2.   Regulamento (CE) n.o 261/2004, artigo 16.o (Infrações)

«1.

Cada Estado-Membro deve designar o organismo responsável pela execução do presente regulamento no que respeita aos aeroportos situados no seu território e aos voos provenientes de países terceiros com destino a esses aeroportos. Sempre que adequado, esse organismo deve tomar as medidas necessárias para garantir o respeito dos direitos dos passageiros. Os Estados-Membros devem comunicar à Comissão qual o organismo que designaram em conformidade com o presente número.

2.

Sem prejuízo do disposto no artigo 12.o, cada passageiro pode apresentar uma queixa a qualquer organismo designado nos termos do n.o 1, ou a qualquer outro organismo competente designado por um Estado-Membro, sobre uma alegada infração ao disposto no presente regulamento ocorrida em qualquer aeroporto situado no território de um Estado-Membro ou em qualquer voo de um país terceiro com destino a um aeroporto situado nesse território. (.)»

Exemplos possíveis  (2):

Exoneração de responsabilidade:

Esta lista de exemplos pode não se encontrar completa e é baseada no pressuposto de que tais itinerários, que envolvam um ou mais voos sucessivos que fazem parte de um único contrato de transporte, são efetuados pelas transportadoras aéreas em causa em conformidade com o artigo 3.o do regulamento e são autorizados ao abrigo dos acordos de serviços aéreos celebrados pelos Estados-Membros da UE e/ou pela UE com países terceiros.

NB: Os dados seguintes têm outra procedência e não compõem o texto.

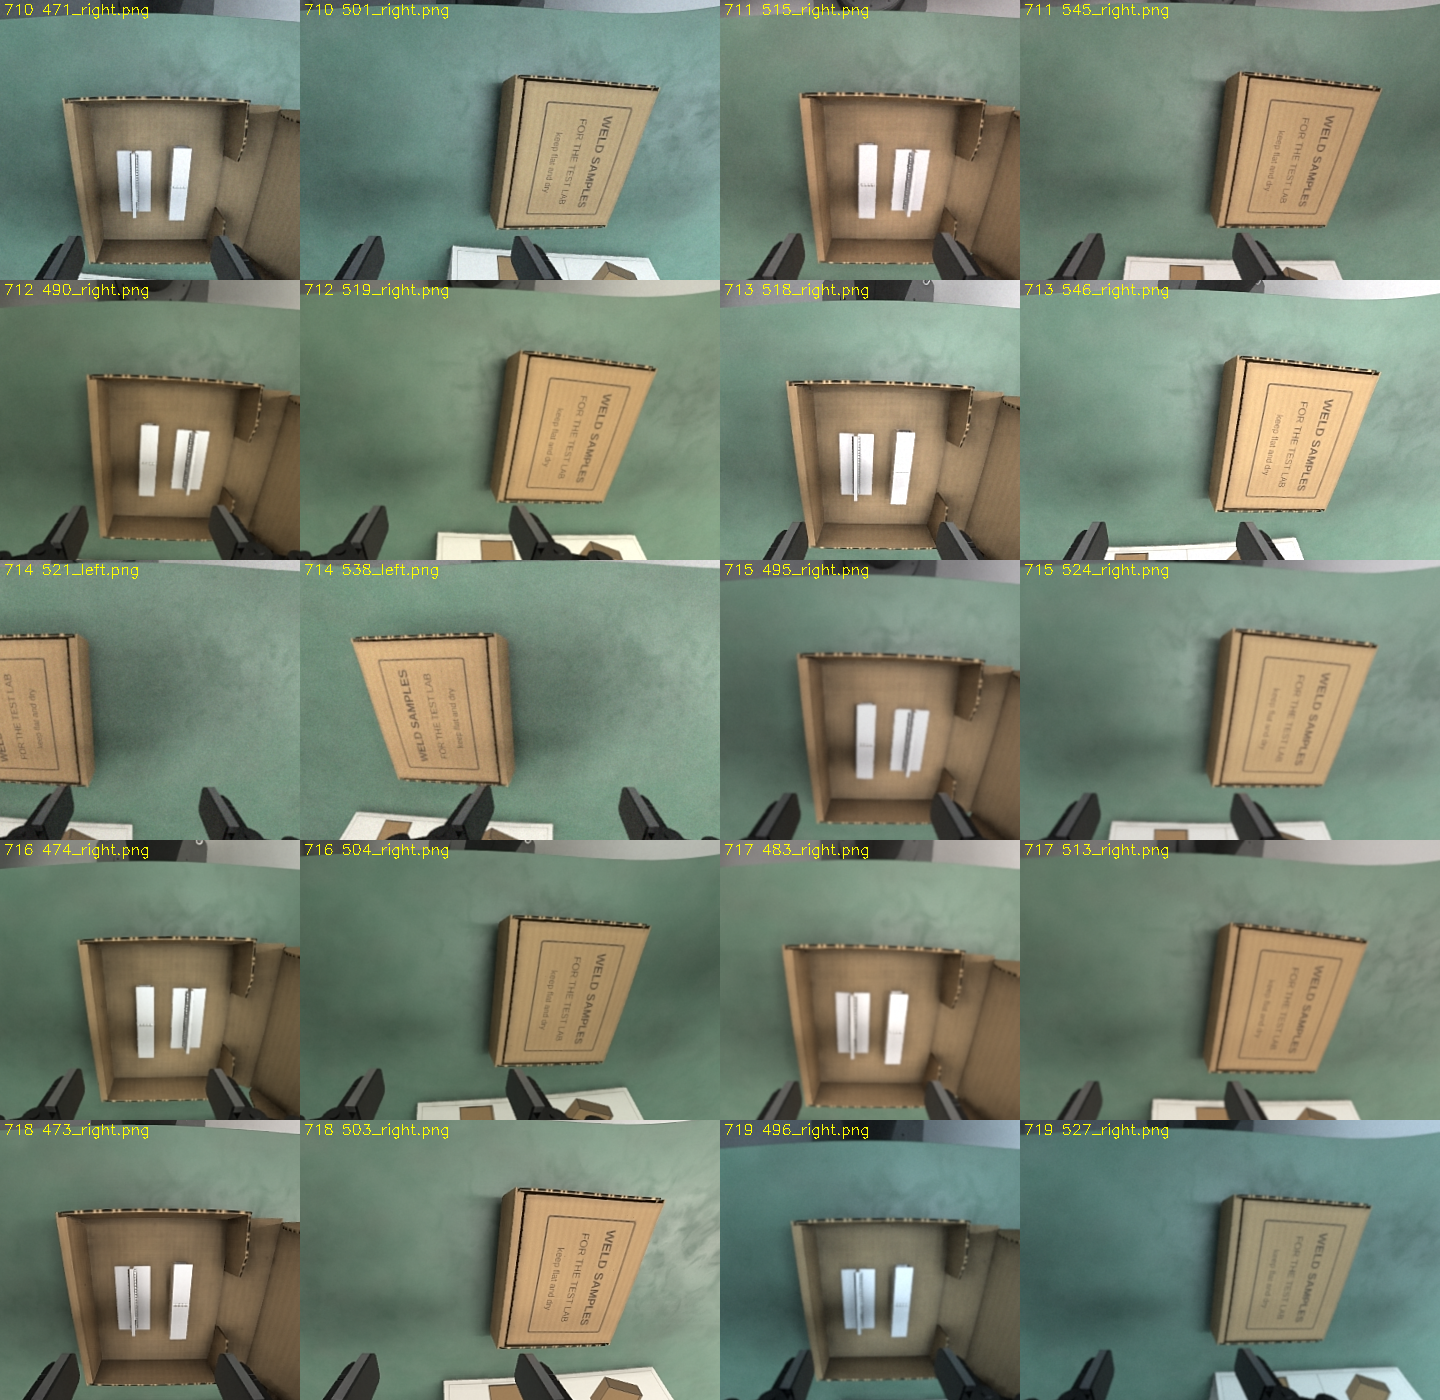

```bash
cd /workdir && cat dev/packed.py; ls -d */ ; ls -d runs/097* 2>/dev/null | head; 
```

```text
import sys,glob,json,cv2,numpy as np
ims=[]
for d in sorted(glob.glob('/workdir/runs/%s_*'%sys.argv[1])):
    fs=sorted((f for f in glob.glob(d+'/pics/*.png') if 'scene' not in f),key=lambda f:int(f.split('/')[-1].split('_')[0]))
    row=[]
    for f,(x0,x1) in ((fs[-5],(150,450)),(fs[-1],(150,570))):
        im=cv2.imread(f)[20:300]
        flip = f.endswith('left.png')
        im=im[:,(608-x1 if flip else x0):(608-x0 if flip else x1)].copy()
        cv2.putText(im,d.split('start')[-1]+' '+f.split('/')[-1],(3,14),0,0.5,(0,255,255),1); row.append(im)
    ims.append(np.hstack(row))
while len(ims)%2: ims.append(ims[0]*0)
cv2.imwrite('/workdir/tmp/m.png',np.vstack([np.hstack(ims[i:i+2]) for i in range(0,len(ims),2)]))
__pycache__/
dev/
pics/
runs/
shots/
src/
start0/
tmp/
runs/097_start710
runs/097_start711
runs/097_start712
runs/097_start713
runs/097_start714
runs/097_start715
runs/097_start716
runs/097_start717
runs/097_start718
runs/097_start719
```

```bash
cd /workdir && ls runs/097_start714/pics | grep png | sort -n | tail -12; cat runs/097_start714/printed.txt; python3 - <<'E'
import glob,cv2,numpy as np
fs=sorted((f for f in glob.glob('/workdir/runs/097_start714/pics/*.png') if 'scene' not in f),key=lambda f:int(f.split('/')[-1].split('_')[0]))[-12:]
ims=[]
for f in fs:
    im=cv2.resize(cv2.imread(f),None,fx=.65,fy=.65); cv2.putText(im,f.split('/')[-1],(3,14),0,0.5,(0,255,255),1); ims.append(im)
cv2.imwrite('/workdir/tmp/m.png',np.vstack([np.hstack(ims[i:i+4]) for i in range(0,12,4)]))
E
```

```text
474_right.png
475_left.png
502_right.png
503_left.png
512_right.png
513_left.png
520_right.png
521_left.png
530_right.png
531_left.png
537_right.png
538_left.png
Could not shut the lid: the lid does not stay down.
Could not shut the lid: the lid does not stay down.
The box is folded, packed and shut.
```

Os exemplos apenas têm em consideração as situações verificadas «no caso de voos sucessivos, […] o atraso verificado em relação à hora programada de chegada ao destino final.»

Parte-se do princípio de que o atraso considerável no destino final é apenas devido à falta de comparência num voo sucessivo, sem considerar nenhum outro tipo de incidente e sem invocar circunstâncias extraordinárias.

Viagem 1 : Partida de um Estado-Membro da UE A (Voo 1), transferência num Estado-Membro da UE B para um destino final C na UE (Voo 2).

Ao abrigo do artigo 16.o, n.o 1, o organismo nacional de execução competente é o do Estado-Membro B. O montante da indemnização é calculado com base na totalidade da viagem.

Viagem 2 : Partida de um Estado-Membro da UE A (Voo 1), transferência num aeroporto de um país terceiro para um destino final noutro país terceiro (Voo 2).

Ao abrigo do artigo 16.o, n.o 1, o organismo nacional de execução competente é o do Estado-Membro A. O montante da indemnização é calculado com base na totalidade da viagem.

Viagem 3 : Partida de um país terceiro (Voo 1, operado por uma transportadora da UE), transferência num Estado-Membro da UE A para um destino final num Estado-Membro da UE B (Voo 2).

Ao abrigo do artigo 16.o, n.o 1, o organismo nacional de execução competente é o do Estado-Membro A. O montante da indemnização é calculado com base na totalidade da viagem.


(1)  As partes mais pertinentes são assinaladas a negrito.

(2)  UE (União Europeia), EM (Estado-Membro), ONE (Organismo Nacional de Execução).